Duck Duck…Duck

I must have been really tired when I wrote last night’s post — I was a little delirious and it doesn’t make as much sense on the web as it did in my head!

I’m trying really hard to write every day, but it’s a huge challenge, especially because I don’t want to end up sounding like a teen-angsty, emo blog (been there, done that. see: xanga.)

I even saved a list of “journal ideas” on my favorites bar at work so that I don’t have an excuse not to write. (You can call me a nerd if you’d like.)

I think that part of the reason this is so difficult for me is because I am secretly a foodie and wish that I was a.) a good enough cook and b.) was good with a camera so that I could write a food blog. I have plans to re-create one of my favorite cakes in the world tonight for shabbos, so maybe (if I’m feeling a little bit riskay) I will try and locate the digitcal camera to blog my baking adventures.

Since I’m not at home in my kitchen baking something scrumptious (I actually enjoy cooking more than baking – as much as I’d like to be a meticulous measurer and sifter, I actually hate the tedious repetition of those actions) and I need to go to the supermarket (which I was tempted to do on my lunch break but resisted once I remembered I was in center city where produce, grocery, and tax prices skyrocket), I will try to make the clock move a little faster by reminiscing about the dinner my husband prepared last night. Yes, he prepared dinner. Yes, he loves to cook. In fact, he’s a private chef, who owns his own business, The Cheffery.

So last night, Jonathan decided that he wanted to try out a new recipe that he’d been thinking about for a long time (seriously, I think that we could write a killer cook book if we just put our heads together and took the time to do it) and made….duck.

He cooked an entire duck. We bought it at a supermarket in Lakewood when we still had money (HA!) and it has been sitting in our freezer ever since. Since Jonathan’s business has been getting some catering orders, he needed the space in our freezer, so he decided he would cook the duck. And when I say “cook,” I am grossly undersating what he did to that duck. He brined it, marinated it, and smoked it. In tea.

Like I said last night, we live in an apartment on a busy street in a suburb right outside of Philadelphia, so I should have known something was up when I received a phone call from our upstairs neighbor.
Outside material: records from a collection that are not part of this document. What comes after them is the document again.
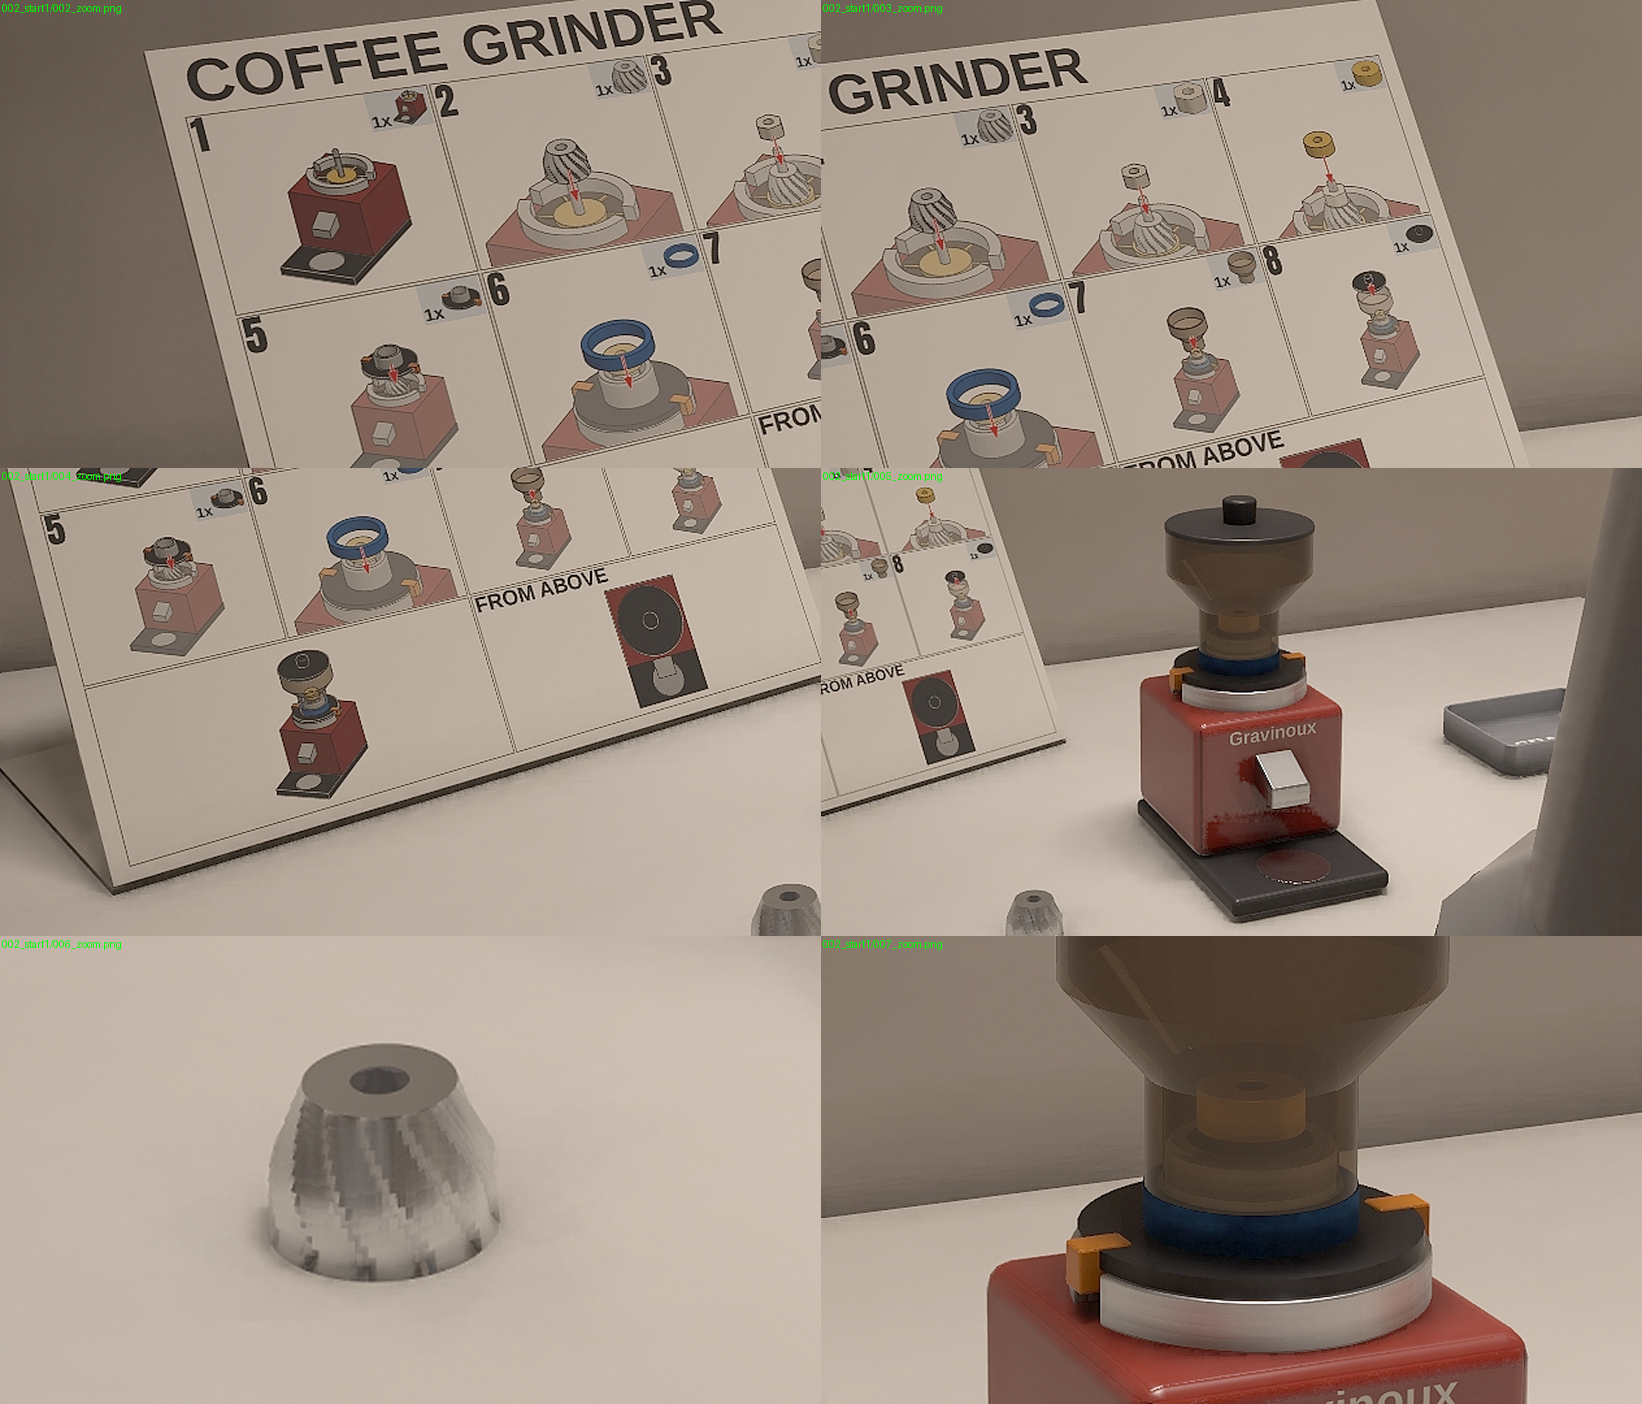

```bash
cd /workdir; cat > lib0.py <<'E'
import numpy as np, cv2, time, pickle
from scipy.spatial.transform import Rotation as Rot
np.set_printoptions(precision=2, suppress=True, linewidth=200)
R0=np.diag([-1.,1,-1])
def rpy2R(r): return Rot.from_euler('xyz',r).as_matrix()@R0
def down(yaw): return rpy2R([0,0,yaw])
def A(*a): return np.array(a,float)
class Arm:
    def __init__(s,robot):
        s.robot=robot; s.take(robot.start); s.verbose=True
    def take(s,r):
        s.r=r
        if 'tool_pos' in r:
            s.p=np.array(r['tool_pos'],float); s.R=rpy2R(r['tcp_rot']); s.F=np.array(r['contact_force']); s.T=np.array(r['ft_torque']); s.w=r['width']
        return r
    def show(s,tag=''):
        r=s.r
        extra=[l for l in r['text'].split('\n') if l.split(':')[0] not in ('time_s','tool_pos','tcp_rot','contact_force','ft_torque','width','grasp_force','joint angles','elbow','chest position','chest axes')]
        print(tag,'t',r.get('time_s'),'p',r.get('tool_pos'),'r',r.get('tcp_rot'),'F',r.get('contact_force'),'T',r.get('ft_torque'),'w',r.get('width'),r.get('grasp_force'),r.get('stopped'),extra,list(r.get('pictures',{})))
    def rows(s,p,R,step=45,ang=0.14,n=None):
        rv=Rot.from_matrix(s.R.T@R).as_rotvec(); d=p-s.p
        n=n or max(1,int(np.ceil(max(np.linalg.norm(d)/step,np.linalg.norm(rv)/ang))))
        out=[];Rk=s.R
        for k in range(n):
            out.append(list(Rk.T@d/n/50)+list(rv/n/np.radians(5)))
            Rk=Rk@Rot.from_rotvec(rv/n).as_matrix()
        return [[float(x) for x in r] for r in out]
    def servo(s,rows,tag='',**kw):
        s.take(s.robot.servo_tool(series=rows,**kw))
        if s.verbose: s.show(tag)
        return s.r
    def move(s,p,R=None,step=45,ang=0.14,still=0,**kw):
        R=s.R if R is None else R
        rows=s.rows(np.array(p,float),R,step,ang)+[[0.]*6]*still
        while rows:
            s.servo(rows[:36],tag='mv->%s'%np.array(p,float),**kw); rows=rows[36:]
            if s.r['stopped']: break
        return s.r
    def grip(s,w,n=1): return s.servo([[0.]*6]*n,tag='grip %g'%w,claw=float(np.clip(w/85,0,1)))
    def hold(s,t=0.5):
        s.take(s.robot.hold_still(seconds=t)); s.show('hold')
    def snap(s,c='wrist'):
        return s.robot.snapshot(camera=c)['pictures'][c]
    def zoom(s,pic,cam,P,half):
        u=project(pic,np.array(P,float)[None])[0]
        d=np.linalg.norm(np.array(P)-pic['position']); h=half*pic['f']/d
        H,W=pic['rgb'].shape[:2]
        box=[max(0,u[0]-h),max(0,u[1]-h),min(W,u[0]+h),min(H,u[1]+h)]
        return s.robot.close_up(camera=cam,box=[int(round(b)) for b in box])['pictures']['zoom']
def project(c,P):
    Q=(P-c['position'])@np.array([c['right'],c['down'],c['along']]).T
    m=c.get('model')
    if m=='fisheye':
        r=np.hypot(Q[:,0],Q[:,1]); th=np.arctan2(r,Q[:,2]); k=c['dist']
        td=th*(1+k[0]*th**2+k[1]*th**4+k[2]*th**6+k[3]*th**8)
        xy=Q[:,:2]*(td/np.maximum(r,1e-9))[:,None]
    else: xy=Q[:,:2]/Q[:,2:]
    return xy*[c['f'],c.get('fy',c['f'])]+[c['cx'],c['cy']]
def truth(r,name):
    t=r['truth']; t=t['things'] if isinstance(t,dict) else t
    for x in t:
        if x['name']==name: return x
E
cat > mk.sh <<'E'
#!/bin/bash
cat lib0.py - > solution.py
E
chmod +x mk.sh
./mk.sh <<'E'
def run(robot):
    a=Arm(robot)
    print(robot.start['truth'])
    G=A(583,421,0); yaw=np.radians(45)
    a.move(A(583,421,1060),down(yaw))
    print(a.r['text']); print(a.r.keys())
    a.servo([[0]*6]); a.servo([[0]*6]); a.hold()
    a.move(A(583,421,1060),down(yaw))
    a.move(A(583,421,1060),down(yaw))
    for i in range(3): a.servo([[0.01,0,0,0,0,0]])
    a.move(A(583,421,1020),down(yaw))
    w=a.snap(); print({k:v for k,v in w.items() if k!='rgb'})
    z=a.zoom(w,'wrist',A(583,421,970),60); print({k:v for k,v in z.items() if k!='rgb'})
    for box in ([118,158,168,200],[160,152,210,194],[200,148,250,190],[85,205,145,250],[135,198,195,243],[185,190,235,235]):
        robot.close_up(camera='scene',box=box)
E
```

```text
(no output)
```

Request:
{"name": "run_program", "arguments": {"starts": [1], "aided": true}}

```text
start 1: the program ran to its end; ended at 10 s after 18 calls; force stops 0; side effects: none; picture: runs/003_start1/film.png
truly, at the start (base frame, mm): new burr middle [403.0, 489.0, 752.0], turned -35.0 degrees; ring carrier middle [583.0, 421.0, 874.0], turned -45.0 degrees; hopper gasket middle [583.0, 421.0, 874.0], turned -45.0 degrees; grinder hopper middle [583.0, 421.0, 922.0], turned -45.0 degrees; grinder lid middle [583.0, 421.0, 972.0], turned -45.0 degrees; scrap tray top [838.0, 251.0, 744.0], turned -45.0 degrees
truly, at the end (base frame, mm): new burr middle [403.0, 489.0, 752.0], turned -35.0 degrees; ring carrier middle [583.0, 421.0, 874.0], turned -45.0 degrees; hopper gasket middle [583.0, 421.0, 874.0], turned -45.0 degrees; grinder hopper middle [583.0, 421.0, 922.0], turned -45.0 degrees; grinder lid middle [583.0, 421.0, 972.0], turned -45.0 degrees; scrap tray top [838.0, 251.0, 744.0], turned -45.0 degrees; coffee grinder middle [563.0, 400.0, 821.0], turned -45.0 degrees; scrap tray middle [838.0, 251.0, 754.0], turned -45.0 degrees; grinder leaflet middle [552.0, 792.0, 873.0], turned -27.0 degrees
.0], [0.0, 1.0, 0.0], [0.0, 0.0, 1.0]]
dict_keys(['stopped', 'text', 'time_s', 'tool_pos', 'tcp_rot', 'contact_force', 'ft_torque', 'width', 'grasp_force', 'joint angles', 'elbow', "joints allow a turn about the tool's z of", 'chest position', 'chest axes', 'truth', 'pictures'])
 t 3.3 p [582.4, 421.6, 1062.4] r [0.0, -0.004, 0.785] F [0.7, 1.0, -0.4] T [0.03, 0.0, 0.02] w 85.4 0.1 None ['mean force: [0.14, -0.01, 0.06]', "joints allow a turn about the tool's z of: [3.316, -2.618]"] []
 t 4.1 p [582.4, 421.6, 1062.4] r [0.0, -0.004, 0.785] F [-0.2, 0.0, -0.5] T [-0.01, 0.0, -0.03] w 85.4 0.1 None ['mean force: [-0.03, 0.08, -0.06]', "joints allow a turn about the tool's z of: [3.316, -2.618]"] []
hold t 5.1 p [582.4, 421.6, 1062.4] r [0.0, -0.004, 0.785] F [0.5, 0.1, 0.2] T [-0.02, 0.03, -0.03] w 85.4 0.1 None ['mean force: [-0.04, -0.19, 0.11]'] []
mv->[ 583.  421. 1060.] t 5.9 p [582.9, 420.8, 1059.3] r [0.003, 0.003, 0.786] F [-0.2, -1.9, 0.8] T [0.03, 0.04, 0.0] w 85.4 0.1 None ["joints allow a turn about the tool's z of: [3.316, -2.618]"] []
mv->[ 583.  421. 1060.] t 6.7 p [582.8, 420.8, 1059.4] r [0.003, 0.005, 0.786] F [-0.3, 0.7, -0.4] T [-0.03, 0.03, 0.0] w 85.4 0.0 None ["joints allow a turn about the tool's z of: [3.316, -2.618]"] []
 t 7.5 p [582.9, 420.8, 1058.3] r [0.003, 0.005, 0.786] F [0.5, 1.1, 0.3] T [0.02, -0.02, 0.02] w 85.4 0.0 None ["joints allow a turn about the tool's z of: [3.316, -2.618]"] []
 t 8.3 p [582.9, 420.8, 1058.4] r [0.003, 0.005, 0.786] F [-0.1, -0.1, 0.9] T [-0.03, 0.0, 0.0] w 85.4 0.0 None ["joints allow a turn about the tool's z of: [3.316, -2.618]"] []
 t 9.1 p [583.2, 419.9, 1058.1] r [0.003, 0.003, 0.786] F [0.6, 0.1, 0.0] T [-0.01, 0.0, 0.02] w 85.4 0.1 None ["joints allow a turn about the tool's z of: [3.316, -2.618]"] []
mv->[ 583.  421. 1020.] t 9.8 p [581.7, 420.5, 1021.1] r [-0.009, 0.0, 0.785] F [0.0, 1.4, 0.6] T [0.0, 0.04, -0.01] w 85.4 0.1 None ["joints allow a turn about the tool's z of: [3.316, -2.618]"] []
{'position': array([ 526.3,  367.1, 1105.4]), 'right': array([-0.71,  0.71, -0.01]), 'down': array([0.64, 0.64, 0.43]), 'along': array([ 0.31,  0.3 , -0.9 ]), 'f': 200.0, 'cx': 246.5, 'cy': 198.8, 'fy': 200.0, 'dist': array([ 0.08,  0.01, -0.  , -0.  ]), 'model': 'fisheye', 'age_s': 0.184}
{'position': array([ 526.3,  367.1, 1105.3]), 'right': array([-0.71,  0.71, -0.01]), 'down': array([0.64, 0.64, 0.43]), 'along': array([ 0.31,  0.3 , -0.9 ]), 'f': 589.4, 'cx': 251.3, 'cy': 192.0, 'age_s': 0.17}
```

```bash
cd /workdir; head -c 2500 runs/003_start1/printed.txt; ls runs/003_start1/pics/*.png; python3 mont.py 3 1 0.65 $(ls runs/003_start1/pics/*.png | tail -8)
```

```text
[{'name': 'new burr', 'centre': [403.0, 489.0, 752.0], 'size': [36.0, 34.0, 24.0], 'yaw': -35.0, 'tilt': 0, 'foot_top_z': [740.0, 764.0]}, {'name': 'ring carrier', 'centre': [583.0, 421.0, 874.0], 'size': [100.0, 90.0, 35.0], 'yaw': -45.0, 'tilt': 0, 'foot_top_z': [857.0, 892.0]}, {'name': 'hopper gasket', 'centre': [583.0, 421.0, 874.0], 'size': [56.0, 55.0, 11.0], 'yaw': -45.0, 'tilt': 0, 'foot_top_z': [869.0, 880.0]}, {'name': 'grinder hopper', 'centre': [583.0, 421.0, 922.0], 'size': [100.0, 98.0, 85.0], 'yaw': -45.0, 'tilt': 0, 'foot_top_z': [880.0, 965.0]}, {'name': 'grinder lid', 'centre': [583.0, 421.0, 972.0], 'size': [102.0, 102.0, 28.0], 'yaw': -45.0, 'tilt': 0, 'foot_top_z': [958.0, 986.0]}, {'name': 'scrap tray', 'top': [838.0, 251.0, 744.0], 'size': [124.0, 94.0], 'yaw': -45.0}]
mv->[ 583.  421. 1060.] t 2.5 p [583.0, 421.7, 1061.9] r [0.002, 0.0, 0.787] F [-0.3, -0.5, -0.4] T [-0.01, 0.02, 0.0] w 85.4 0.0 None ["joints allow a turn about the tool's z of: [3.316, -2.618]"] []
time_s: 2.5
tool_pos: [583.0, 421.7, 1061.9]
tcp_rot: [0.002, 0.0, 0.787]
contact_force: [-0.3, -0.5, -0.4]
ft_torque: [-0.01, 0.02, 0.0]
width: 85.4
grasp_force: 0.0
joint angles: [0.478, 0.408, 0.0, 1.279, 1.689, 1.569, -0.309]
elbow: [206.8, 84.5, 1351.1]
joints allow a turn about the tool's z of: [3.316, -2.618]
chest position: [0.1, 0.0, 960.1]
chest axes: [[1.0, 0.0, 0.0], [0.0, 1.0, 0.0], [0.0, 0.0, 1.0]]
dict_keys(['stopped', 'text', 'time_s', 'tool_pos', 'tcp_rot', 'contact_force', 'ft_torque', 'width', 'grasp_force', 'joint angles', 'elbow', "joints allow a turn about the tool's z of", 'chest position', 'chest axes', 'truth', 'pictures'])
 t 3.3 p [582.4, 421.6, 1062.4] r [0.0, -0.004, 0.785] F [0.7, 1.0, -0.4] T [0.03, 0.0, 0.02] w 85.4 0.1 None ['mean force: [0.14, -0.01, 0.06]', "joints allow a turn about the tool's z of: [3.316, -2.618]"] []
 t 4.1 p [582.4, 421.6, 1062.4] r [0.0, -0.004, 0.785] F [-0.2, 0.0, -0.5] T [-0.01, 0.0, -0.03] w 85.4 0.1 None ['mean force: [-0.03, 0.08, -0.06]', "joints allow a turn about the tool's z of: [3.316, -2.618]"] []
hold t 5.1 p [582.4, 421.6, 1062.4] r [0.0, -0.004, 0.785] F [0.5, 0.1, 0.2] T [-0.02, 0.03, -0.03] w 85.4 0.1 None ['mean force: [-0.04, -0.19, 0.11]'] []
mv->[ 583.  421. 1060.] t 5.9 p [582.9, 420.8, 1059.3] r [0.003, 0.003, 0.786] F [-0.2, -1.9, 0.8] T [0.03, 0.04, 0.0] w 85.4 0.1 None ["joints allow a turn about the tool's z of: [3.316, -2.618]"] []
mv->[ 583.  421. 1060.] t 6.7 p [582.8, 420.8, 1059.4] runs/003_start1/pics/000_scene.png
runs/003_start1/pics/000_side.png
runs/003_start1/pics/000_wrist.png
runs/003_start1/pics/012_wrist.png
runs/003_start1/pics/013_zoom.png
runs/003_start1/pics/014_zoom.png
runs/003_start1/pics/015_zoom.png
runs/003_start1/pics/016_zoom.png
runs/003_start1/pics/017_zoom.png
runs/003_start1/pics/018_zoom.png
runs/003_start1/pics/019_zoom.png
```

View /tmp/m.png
See, our apartment comes with a cute little balcony that we bought a cute little barbeque to go on (charcoal), and every time we attempt to use it, it results in a sea of white smoke and a campfire smell that drifts right past my neighbor’s living-room window. I, having worked late last night, had my phone on silent because I was giving a presentation, and missed her call.

So I was a little surprised when I walked into my apartment last night and my nose was tickled by the smell of something southern. I don’t especially like smoked foods (except for almost all kinds of smoked fish), but my poultry I like fried, roasted, poached, confit-ed, grilled, and pretty much any other way you can think of other than smoked. I wasn’t surprised to find Jonathan on the porch with a cigar and a glass of home-made sangria (I almost wish I was kidding) in hand, but I wrinkled my nose and said to him, “It smells like barbeque.”

“Good,” he replied, admitting the smell was the reason that my neighbor had called.

So we sat down to eat, and Jonathan brought over this gorgeous, glistening, amber duck with patches of a merlot stain. He put a slice of the breast on my plate, and as I lifted my fork to my mouth, I was so grateful he had decided to take that odd-shaped duck out of the freezer. It was heavenly. Warm, moist, and not too greasy. Jonathan has the ability to make foods taste like exactly what they are supposed to taste like. He makes chicken taste chicken-y, lamb taste lamb-y, eggs taste egg-y, pasta taste pasta-y, and I have yet to learn his secret. But last night, I ate the most duck-y tasting duck I have ever eaten.

Don’t believe me? Come over for shabbos lunch, because we’re serving the leftovers in a delicious duck salad.

I bet now you wish that we had taken a picture of that duck as much as we do.